LAHORE: The size of Pakistan’s middle class has drastically diminished over the past decade, driven by persistent economic downturns, soaring inflation, and poor governance. This contraction has paralleled a sharp rise in poverty, intensifying financial insecurity across the nation.

High inflation, currency devaluation, and dwindling foreign exchange reserves have significantly eroded purchasing power, forcing many middle-income families into lower-income categories. According to World Bank data, Pakistan’s poverty rate surged from 34.6% in 2015 to over 39% by 2023. Inflation for essential goods like food and fuel peaked at more than 38% in urban areas in 2023, while wages have failed to keep up, further straining middle-class households.

The Covid-19 pandemic exacerbated this economic fragility, pushing nearly 20 million Pakistanis below the poverty line, with middle-class families dependent on fixed or informal incomes bearing the brunt. Rising unemployment and layoffs have compounded the problem, while hiring freezes and economic uncertainty have curtailed opportunities for career advancement. Meanwhile, income inequality has deepened, with the wealthy holding a disproportionate share of national wealth.

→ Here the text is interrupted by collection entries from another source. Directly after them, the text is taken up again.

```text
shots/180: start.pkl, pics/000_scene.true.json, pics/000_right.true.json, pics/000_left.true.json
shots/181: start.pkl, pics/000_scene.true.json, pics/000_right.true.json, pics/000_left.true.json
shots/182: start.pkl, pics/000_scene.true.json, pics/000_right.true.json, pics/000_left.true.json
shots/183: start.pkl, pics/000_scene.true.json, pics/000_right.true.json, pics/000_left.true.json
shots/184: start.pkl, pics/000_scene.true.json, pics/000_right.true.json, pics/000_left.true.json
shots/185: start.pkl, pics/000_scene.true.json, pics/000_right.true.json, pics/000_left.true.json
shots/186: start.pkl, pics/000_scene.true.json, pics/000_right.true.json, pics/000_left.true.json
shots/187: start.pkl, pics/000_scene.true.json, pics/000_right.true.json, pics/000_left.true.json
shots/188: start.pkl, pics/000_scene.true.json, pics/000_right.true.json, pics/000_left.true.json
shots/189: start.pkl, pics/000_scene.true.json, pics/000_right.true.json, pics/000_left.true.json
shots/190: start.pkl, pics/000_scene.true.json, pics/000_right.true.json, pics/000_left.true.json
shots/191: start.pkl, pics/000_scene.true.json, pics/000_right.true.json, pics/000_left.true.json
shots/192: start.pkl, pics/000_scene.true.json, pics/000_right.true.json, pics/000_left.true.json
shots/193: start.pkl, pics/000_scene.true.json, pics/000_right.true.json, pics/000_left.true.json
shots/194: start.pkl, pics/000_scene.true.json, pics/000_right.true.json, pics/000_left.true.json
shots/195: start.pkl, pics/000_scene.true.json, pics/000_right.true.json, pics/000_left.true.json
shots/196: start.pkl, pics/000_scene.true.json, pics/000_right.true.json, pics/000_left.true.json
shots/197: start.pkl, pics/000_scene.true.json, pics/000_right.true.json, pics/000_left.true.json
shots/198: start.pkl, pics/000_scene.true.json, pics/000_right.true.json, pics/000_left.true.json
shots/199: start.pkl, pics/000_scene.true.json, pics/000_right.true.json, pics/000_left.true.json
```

Rural areas have been particularly vulnerable due to agricultural disruptions and climate disasters, including the 2022 floods, which displaced millions. Urban poverty has also escalated, driven by surging costs of housing, transportation, and food. The middle class, a key driver of consumer spending in sectors such as education, healthcare, and retail, has sharply reduced discretionary spending. Economic analyses indicate that middle-class consumption’s share of GDP has fallen, while basic subsistence consumption has grown, partially supported by initiatives like the Benazir Income Support Programme (BISP).

Path to Recovery

To prevent further decline, Pakistan requires robust economic reforms aimed at curbing inflation, stabilising the rupee, and maintaining fiscal discipline. While inflation has recently eased, experts warn that premature cuts in policy rates by the State Bank of Pakistan (SBP) could reignite import-driven inflation, depleting foreign reserves and further pressuring the currency.

Policy measures must prioritise inflation control and fiscal stability before pursuing aggressive growth strategies. Sustainable development hinges on targeted investments in small and medium enterprises (SMEs) and industries to generate stable employment. Reforms must be coupled with subsidies and social welfare programmes to protect vulnerable populations during this period of transition.

Regional Challenges

The middle class across South Asia faces similar challenges. Persistent inflation in India has constrained urban consumption, threatening economic growth. Sri Lanka remains gripped by its worst financial crisis in decades, with limited relief reaching lower-income groups.

These regional struggles highlight the fragility of middle-class households amid economic shocks and underscore the urgency of inclusive, resilient growth policies. Without decisive action, millions more risk slipping into poverty, further eroding social and economic stability.